Die mit 109'224 Unterschriften zu Stande gekommene Initiative will die Aus- und Durchfuhr von Kriegsmaterial - ausgenommen Geräte zur humanitären Entminung - verbieten. Unter das Verbot fielen auch Technologien, welche für die Entwicklung, die Herstellung oder den Gebrauch von Kriegsmaterial dienen können.
So soll verhindert werden, dass Schweizer Rüstungsfirmen das Ausfuhrverbot umgehen, indem sie Baupläne ins Ausland verkaufen oder in Lizenz produzieren lassen. Gemeint sind Maschinen, die ausschliesslich der Herstellung von Waffen dienen, militärische Simulatoren oder militärische Pilatus-Trainingsflugzeuge.
Sollte die Initiative angenommen werden, müsste der Bund während zehn Jahren inländische Regionen und Beschäftigte unterstützen, die vom Verbot betroffen wären. Die Umstellung der Rüstungsbetriebe auf zivile Produktion müsste vorangetrieben werden. Betroffen wären das Berner Oberland, Emmen (LU), Stans (NW) und Kreuzlingen (TG).
Der Bundesrat stimmt laut EVD mit den Initianten überein, dass die Rüstungsausfuhrpolitik die zentralen Ziele der schweizerischen Aussenpolitik zu berücksichtigen hat. Doch müsse der Bund auch den Interessen der Landesverteidigung und den wirtschaftlichen Aspekten Rechnung tragen.
Der Bundesrat ist der Ansicht, dass das 1997 revidierte Kriegsmaterialgesetz sowie das Güterkontrollgesetz diesen teilweise divergierenden Interessen in ausgewogener Art und Weise Rechnung tragen. Dagegen sollen die Bewilligungskriterien für die Ausfuhrgesuche für Kriegsmaterial präzisiert werden.
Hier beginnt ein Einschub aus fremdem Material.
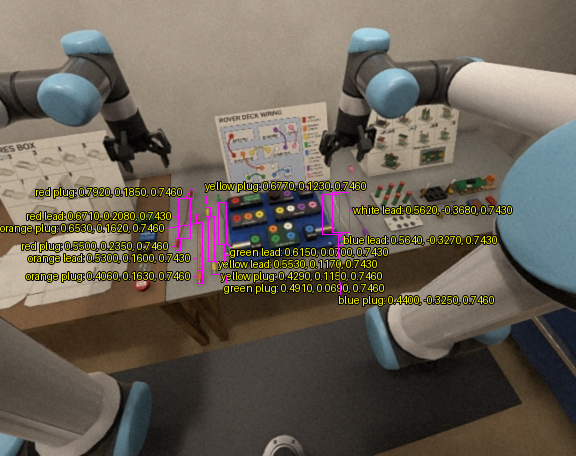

Eine solche Präzisierung soll umstrittene Exporte verhindern helfen. Mit der Neufassung der Bewilligungskriterien folgt der Bundesrat Empfehlungen der Geschäftsprüfungskommission (GPK) des Nationalrates. Das EVD wurde beauftragt, dem Bundesrat einen Entwurf in deren Sinn vorzulegen.